Gwinnett County commissioners to consider one-time $500 bonuses for transit workers as ‘thank you’ for efforts during pandemic

2021-03-13 20:05:00

Gwinnett County Transit bus drivers and other staff members could soon get a one-time $500 bonus in recognition of their efforts during the COVID-19 pandemic.

County commissioners are expected to vote on paying the money, which is described as a “COVID-19 incentive payment” to employees of the county’s transit system “to show appreciation for their loyalty and devotion during the pandemic,” at their meeting on Tuesday.

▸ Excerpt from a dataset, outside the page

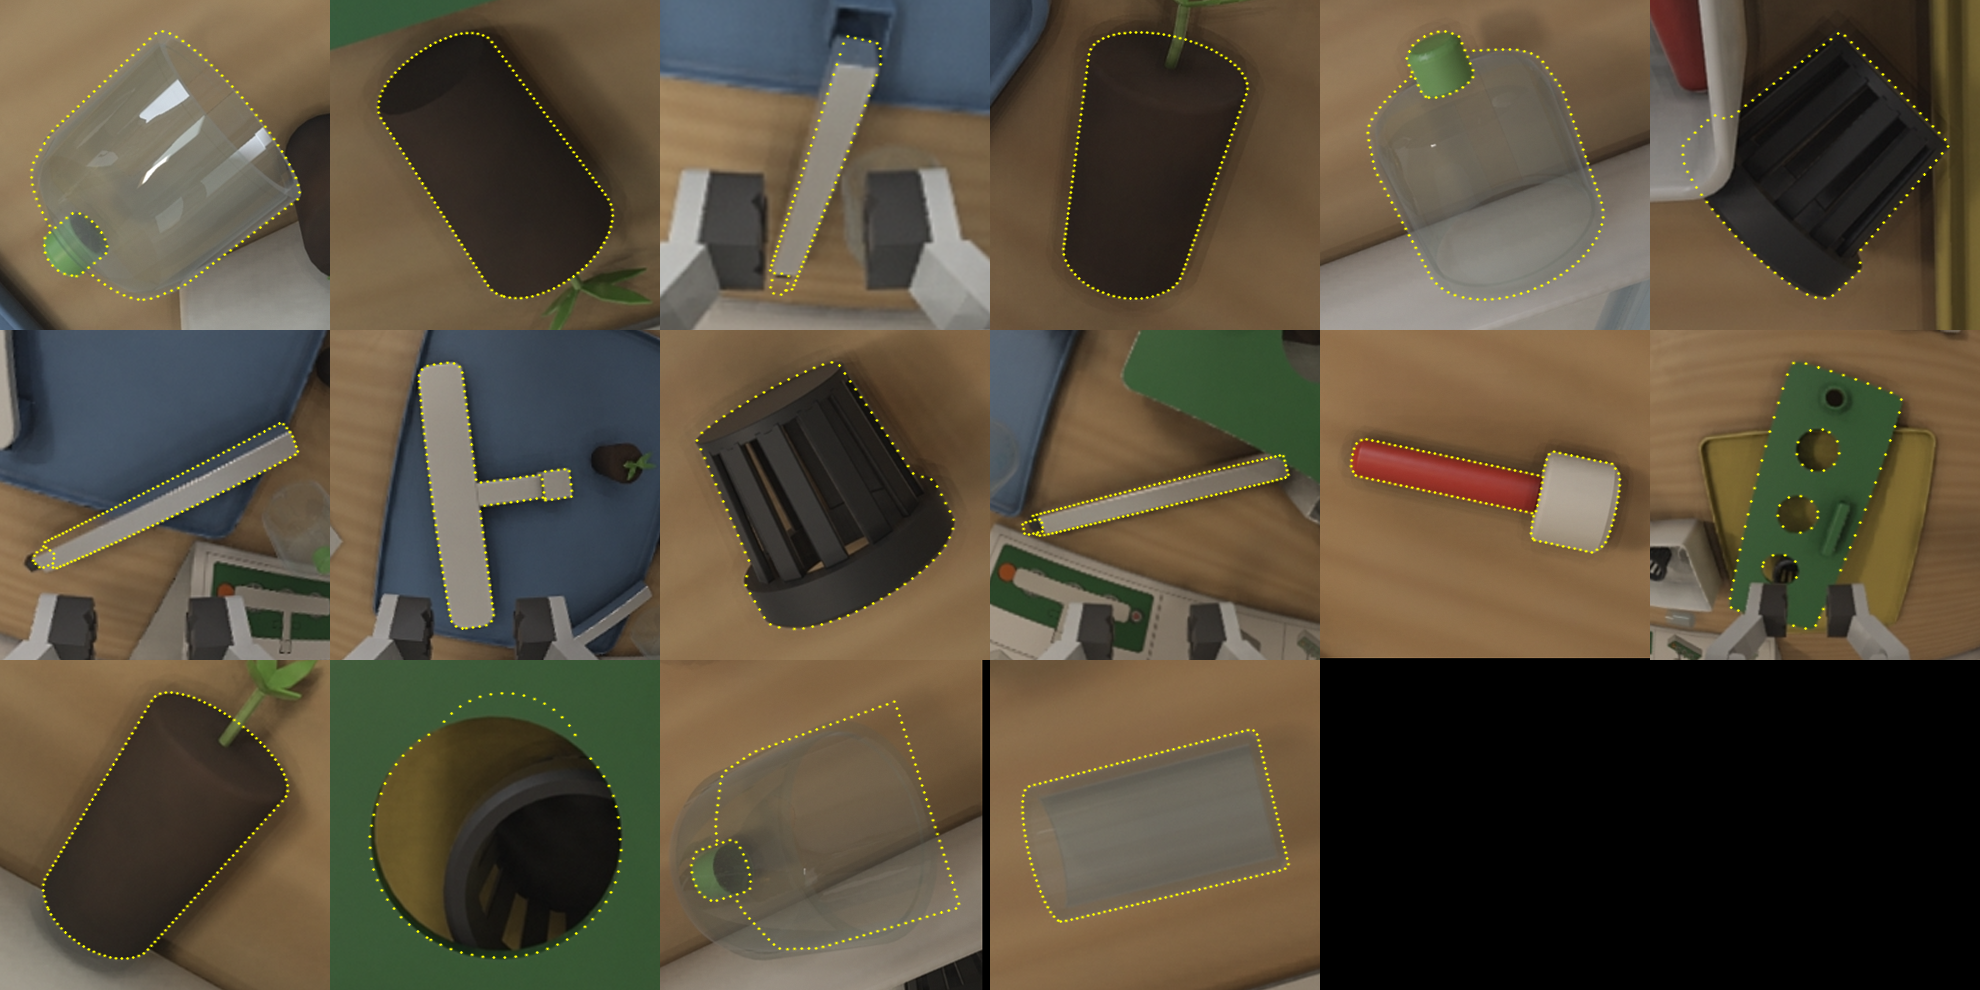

A total of 188 contracted employees, which includes bus drivers, road supervisors and maintenance technicians are expected to get the one-time payments.

“Transit employees have been doing fundamental work to keep our county moving throughout this pandemic,” Commission Chairwoman Nicole Hendrickson said. “We want to express our appreciation and say thank you to all of the transit workers who provide essential mobility services to ensure that residents all over the county can get to work, go to the grocery store and travel to other essential destinations.”

The incentive pay was approved by the Gwinnett Transit Advisory Board on March 3, sending it to the county’s Board of Commissioners for final approval.

The funding for the bonuses will come from a CARES Act grant the county got from the Federal Transit Administration. County officials said the FTA’s CARES Act money is available to counties and other municipalities that run transit agencies as a way to compensate employees whose jobs are considered essential services as well as for workers who “experienced exposure due to elevated risks.”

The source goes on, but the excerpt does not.